The Gopachal rock-cut Jain monuments are located on the rock cliffs of the hill topped by the Gwalior Fort, Madhya Pradesh. Gopgiri or Gop Parvat is the old designation of the Gwalior Fort.

There are five clusters of monuments that surround the hill, as can be seen in the 1901 map.

- South-East Group: Popularly referred to as Ek Patthar Ki Bawadi group, the cluster is now termed the "Gopachal Siddha Kshetra" by the local Jain community. The group includes 26 caves in a row spanning about half a mile. There are 13 inscriptions from 1468-1473 AD. The entrance to the site is close to the Dindayal City Mall.
- South-West Group: Now termed Trishalagiri. The group is the first one encountered when driving to the Urvai Gate, just outside the fortifications. There are the oldest Jain monuments in Gwalior from the post-Gupta period. Archaeologist L.B. Singh dates them to 6th to 8th cent AD.
- Urvahi group: In both sides of the road, just before entering the hilltop fort gate. These are the most visited since they are visible from the road itself. There are six inscriptions from 1440–1453.
- North-West group: Now termed Naminath Giri group after Lord Naminath. They are hard to access. There is an inscription of 1470. The group appears to have escaped the destruction by Babur, and thus the monumental image of Lord Naminath is in its pristine form.
- North-East group: Now termed Naimgir group after Lord Neminath.

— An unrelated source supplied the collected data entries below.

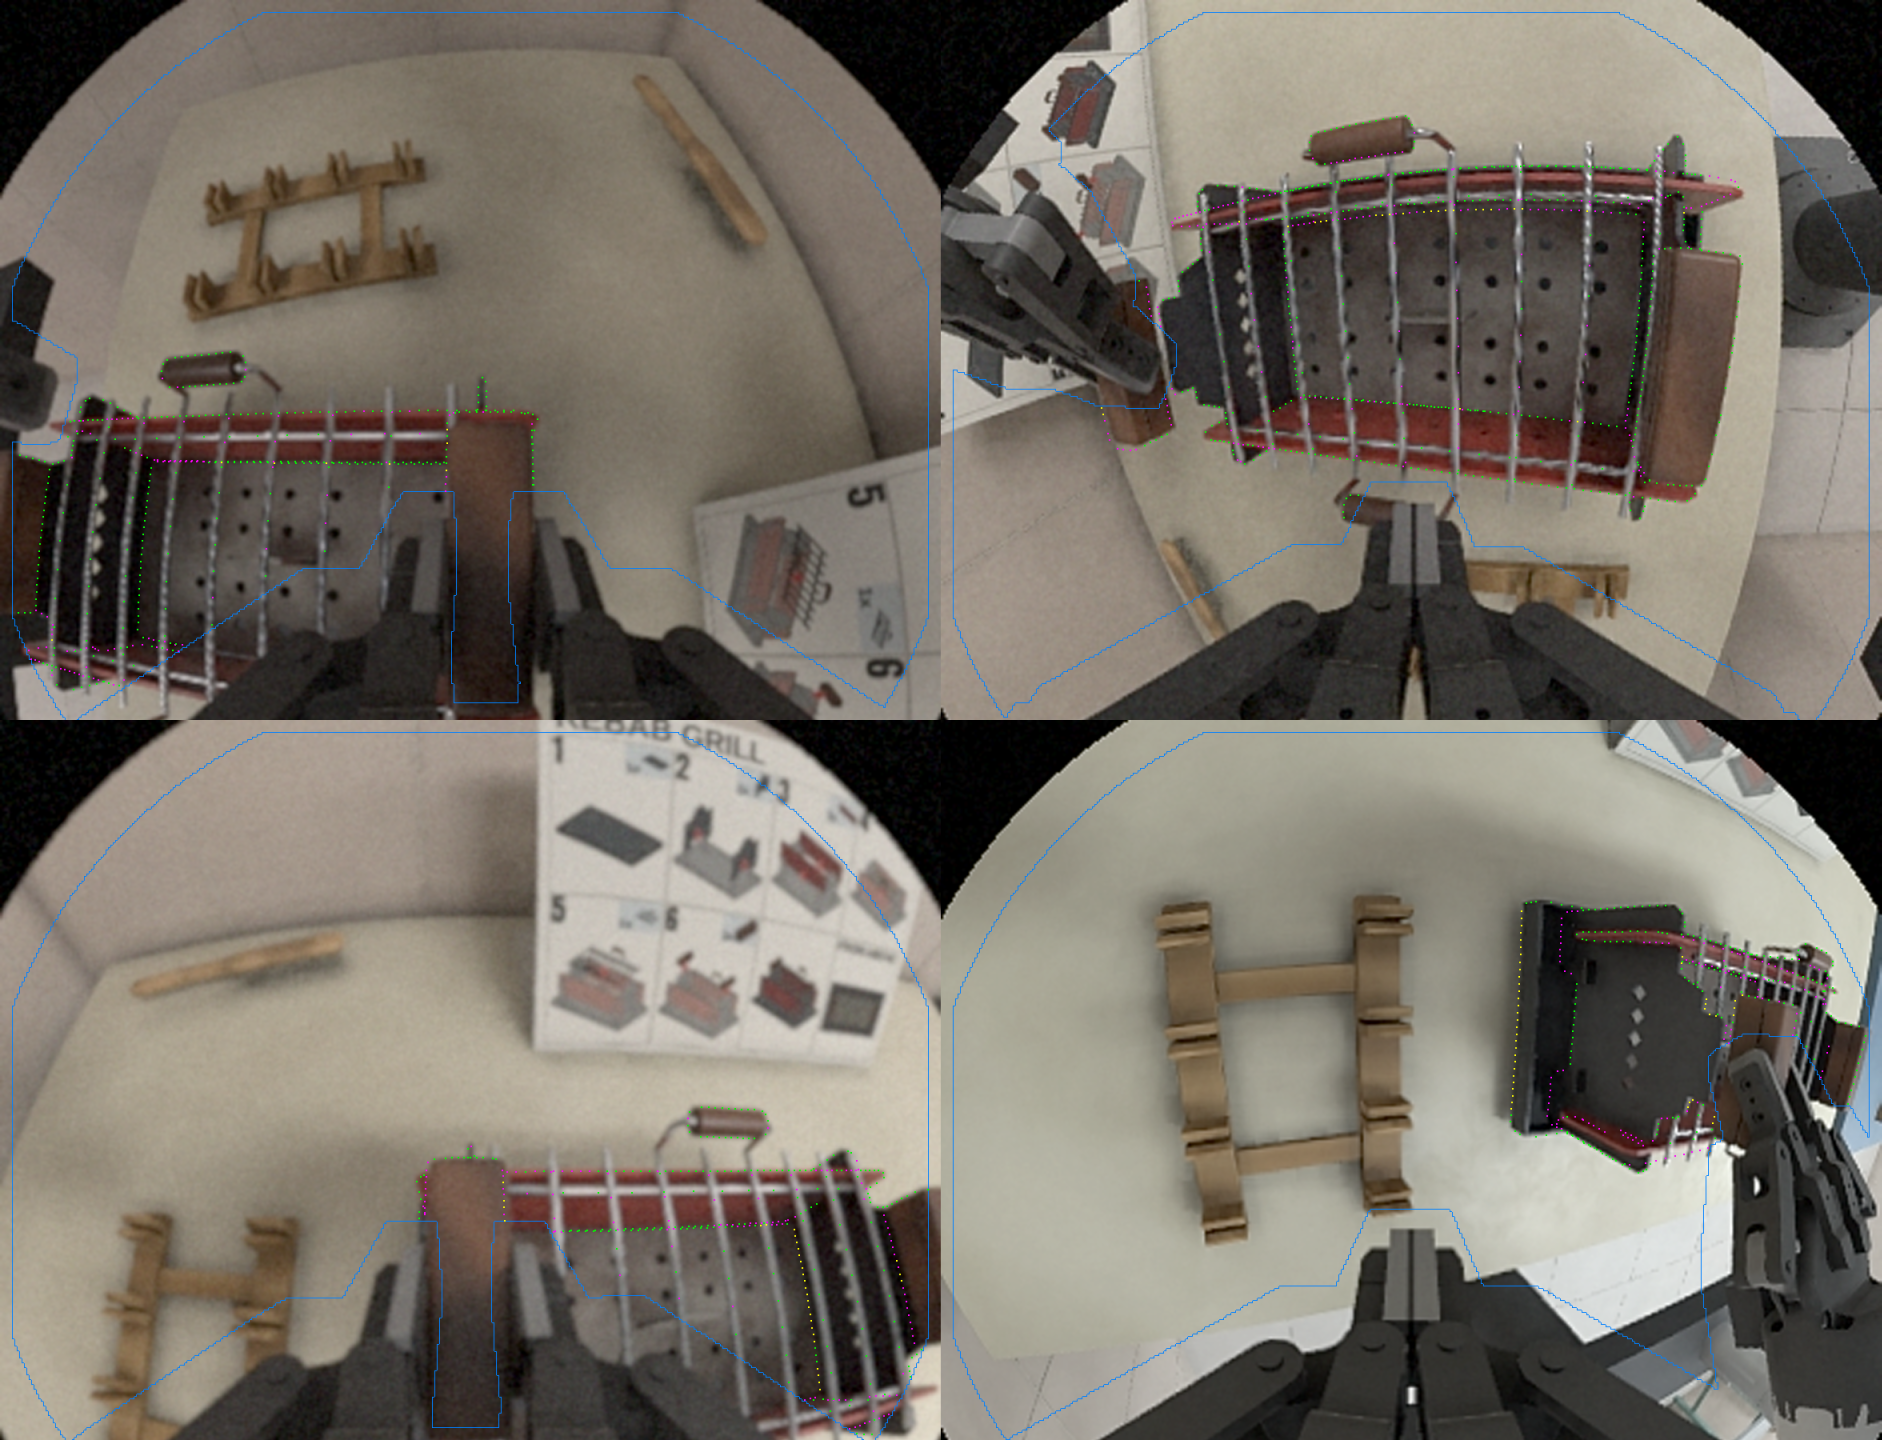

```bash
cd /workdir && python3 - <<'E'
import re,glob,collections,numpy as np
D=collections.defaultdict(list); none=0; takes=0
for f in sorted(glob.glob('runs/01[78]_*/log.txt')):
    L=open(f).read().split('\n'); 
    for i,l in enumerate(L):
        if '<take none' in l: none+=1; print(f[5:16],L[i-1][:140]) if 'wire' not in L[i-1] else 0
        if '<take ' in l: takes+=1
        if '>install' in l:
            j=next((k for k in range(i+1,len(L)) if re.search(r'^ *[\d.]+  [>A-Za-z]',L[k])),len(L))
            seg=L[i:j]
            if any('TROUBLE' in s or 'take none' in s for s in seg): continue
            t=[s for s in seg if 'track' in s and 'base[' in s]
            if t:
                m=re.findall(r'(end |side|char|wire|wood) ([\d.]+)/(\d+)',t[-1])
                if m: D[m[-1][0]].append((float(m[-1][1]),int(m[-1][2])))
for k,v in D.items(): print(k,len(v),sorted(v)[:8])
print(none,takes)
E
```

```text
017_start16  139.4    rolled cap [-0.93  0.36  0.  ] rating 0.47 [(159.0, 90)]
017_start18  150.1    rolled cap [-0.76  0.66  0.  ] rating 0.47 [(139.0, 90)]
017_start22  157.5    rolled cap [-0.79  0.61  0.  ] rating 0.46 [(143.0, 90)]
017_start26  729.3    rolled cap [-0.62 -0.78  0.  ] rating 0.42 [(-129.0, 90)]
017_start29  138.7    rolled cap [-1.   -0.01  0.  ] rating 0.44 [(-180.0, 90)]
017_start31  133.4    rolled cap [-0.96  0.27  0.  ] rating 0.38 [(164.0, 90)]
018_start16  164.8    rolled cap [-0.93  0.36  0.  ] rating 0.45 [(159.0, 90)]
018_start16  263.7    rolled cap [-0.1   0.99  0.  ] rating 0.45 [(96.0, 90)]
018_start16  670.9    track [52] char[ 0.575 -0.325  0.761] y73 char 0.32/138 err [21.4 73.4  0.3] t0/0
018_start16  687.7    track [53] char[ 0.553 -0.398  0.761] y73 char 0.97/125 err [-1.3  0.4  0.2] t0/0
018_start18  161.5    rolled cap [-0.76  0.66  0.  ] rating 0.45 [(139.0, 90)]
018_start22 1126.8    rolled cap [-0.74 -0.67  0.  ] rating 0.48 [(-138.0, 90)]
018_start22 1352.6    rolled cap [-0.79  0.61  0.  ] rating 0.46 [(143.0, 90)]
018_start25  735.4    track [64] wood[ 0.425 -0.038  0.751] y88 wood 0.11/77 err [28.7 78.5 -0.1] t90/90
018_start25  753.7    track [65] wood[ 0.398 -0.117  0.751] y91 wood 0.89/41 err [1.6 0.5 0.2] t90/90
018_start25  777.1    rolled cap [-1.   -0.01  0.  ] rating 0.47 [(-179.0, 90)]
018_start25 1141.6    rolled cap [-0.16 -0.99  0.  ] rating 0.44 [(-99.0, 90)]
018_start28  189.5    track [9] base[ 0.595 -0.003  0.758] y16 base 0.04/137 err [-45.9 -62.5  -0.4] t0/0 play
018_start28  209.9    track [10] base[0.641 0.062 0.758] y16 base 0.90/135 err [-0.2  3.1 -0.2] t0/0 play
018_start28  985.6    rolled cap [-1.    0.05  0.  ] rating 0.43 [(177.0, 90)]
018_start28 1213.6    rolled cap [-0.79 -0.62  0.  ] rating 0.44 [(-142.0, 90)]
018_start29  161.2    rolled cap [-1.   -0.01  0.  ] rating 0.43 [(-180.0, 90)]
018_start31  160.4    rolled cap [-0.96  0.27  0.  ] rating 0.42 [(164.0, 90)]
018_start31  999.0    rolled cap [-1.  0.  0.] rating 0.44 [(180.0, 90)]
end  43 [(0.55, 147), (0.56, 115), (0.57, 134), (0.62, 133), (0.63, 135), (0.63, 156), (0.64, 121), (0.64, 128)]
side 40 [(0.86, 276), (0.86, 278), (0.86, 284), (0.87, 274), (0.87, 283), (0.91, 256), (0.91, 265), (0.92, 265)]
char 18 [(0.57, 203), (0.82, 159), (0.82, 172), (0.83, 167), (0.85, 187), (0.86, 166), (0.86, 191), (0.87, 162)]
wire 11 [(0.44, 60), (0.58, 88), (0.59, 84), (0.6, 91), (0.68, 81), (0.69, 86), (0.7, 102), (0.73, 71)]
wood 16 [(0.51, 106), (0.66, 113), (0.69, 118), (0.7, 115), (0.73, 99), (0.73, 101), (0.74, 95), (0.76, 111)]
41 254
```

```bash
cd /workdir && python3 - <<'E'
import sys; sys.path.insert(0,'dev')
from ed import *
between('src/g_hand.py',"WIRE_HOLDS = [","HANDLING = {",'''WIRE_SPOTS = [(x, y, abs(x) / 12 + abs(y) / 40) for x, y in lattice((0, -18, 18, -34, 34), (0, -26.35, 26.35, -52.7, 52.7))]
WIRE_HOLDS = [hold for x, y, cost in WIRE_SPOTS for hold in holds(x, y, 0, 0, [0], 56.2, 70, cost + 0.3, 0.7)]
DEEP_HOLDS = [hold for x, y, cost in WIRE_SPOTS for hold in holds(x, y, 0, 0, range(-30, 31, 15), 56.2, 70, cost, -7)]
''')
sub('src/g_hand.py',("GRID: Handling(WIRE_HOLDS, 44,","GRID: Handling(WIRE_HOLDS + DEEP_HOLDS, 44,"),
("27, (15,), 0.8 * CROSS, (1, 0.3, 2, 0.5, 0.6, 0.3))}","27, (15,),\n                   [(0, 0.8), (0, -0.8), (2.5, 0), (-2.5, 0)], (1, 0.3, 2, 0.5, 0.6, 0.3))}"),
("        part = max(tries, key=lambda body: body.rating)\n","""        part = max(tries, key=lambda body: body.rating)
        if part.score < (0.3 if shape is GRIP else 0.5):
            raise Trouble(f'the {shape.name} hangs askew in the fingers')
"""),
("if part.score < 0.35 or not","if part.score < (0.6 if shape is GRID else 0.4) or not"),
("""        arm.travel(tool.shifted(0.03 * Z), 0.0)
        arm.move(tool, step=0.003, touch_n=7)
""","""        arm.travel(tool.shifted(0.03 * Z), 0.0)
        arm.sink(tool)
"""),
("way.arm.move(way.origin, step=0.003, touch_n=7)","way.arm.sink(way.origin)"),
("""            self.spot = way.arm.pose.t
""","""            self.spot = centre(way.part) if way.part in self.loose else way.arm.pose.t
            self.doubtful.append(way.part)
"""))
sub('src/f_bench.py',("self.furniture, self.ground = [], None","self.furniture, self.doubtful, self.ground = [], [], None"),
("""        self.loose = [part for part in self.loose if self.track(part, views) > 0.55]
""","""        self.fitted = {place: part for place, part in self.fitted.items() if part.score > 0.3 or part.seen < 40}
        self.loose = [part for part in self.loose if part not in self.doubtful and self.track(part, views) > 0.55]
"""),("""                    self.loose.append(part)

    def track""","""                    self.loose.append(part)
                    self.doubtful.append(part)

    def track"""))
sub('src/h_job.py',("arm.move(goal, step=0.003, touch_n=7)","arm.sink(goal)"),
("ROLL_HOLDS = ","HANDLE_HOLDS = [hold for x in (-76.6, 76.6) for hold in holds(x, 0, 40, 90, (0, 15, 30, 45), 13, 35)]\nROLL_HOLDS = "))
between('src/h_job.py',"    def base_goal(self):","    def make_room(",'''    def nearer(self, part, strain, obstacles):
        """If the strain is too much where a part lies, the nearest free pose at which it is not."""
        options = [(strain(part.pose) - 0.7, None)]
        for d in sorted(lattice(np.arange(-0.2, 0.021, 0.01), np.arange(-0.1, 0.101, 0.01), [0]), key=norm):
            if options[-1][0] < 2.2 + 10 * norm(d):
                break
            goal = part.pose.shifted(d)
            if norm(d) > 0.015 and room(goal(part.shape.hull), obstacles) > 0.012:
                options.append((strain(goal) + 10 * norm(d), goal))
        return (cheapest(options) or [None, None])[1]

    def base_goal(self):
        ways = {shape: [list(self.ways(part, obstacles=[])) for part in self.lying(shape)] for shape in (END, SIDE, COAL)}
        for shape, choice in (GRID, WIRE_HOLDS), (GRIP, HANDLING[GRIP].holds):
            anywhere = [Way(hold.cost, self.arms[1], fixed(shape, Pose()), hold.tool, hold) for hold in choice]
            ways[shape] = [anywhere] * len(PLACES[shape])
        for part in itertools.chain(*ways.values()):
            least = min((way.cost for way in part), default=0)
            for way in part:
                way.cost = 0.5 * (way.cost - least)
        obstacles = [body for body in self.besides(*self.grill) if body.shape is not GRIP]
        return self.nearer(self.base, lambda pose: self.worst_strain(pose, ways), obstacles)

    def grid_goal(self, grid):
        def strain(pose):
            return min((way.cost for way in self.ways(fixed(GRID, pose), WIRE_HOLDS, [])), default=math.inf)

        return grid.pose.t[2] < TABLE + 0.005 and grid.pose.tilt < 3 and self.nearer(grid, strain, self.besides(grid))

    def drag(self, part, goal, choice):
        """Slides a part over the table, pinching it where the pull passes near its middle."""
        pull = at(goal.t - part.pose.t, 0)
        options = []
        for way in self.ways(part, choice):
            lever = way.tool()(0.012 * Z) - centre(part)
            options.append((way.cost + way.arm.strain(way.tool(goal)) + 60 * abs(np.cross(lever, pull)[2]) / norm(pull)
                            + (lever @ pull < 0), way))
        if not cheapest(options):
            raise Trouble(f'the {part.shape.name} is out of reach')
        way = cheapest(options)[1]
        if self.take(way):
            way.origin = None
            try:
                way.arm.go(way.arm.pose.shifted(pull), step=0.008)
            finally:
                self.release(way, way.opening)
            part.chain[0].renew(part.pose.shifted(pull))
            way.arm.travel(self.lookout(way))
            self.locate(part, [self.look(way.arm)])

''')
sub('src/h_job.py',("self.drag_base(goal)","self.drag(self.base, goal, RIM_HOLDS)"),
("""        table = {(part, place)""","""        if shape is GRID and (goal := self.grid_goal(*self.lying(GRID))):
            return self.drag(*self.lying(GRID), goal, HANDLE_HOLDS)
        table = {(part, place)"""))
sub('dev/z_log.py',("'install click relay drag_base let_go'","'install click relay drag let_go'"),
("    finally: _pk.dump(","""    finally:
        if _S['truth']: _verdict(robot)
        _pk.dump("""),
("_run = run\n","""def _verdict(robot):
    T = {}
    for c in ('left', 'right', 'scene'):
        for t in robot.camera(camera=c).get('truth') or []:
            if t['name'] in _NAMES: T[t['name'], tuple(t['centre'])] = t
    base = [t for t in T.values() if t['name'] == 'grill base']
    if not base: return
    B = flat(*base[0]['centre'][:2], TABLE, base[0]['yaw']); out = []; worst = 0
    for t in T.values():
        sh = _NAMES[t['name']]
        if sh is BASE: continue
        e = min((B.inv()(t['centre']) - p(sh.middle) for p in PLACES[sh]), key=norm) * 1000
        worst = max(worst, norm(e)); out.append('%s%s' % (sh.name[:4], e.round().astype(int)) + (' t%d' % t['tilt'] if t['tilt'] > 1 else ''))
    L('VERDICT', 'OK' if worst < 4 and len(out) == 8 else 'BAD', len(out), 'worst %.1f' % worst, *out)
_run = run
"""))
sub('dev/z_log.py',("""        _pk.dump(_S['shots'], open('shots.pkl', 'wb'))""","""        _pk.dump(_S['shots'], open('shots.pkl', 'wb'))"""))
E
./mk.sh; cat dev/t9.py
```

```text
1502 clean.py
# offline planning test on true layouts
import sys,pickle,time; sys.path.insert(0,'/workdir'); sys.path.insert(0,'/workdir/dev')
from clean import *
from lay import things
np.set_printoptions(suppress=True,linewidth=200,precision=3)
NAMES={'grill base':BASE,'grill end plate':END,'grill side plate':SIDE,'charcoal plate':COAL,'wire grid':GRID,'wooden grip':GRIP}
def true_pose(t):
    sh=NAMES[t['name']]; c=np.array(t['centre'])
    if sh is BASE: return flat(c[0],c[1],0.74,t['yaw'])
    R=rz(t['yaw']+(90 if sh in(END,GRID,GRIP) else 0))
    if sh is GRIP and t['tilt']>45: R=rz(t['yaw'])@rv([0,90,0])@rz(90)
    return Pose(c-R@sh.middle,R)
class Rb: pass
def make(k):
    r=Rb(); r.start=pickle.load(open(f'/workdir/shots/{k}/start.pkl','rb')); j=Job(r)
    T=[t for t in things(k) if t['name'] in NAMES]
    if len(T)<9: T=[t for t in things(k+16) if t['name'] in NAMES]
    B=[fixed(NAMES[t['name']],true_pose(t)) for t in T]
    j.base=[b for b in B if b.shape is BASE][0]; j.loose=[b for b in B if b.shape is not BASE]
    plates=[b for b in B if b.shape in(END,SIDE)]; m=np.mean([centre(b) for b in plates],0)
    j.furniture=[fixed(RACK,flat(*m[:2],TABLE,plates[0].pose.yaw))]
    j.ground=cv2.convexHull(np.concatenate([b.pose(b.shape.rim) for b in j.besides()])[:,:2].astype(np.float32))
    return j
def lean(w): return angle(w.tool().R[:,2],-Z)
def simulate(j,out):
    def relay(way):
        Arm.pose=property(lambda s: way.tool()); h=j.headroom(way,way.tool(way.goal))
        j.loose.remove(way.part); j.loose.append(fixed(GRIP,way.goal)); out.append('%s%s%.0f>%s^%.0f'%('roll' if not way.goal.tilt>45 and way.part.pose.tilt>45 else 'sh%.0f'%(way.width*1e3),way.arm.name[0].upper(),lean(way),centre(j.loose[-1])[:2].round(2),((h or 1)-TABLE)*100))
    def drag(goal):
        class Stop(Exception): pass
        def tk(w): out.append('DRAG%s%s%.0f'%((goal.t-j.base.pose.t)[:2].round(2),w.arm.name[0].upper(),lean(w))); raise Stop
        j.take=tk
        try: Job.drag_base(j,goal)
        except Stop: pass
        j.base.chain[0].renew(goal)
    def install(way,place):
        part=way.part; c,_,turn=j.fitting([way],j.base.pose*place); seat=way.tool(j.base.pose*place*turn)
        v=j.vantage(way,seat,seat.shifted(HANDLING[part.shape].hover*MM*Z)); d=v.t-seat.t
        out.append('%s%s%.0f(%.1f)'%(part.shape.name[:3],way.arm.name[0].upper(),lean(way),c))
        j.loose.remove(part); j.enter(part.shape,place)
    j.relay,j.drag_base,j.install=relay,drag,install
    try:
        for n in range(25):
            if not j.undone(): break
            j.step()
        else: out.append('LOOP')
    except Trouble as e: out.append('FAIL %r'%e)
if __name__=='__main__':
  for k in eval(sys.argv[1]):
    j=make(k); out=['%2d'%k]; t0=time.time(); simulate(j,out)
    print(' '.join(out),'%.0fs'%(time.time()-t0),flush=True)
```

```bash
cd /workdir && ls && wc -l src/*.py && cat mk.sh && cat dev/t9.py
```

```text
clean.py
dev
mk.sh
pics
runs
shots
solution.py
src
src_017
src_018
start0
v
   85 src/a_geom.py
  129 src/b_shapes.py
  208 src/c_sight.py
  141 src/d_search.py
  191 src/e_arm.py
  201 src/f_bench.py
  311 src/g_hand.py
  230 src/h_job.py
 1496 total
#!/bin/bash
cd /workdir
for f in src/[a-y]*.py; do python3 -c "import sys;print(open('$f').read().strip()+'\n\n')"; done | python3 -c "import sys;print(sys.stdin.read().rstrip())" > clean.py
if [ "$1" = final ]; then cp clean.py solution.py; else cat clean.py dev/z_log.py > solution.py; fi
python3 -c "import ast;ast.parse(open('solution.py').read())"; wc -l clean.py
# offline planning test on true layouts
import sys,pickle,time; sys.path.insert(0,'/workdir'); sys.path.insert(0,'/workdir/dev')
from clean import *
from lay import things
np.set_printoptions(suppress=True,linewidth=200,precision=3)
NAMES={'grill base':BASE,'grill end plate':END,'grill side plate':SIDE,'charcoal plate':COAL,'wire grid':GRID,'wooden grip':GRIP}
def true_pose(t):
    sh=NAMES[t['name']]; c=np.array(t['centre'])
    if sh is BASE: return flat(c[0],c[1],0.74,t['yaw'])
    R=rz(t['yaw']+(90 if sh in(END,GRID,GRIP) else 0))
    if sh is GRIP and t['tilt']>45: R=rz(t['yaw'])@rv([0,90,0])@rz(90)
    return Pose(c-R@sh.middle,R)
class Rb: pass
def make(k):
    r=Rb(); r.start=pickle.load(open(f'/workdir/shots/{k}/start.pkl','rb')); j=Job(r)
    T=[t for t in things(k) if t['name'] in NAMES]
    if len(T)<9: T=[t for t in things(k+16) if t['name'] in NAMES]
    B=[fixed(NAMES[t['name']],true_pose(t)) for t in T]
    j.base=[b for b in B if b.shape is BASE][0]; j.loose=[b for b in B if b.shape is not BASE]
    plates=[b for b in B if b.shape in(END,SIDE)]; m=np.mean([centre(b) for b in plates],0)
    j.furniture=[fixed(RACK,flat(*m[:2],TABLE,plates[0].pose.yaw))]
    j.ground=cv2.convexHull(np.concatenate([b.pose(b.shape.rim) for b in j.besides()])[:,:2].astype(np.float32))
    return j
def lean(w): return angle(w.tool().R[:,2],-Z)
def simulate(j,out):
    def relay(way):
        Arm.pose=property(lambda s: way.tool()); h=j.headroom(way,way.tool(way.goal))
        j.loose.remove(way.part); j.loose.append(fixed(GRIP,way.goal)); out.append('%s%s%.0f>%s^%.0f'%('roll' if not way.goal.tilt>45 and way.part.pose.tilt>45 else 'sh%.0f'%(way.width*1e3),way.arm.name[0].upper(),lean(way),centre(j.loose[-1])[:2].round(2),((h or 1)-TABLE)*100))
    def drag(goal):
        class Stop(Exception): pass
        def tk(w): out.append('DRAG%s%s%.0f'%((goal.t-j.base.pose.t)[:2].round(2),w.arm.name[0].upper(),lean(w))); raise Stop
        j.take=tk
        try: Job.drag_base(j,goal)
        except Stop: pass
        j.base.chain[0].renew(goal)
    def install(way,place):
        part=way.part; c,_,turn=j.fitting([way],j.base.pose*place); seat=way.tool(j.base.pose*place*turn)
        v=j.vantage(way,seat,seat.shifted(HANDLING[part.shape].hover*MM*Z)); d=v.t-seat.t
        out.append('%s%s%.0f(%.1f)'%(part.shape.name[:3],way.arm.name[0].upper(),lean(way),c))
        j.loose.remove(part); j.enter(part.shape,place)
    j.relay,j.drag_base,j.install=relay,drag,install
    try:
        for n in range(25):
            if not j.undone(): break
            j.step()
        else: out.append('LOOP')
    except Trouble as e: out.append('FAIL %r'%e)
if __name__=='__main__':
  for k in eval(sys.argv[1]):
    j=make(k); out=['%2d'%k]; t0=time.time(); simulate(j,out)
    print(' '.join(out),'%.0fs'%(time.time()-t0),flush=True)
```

Alexander Cunningham noted a Jain temple converted into a mosque just north of the Sas-Bahu temples in the fort containing a Jain inscription of AD 1108. Also within the fort there is an abandoned Jain temple which is now within the Scindia School playground and thus no longer accessible. Several large Jain sculptures are placed within the Teli ka Mandir compound.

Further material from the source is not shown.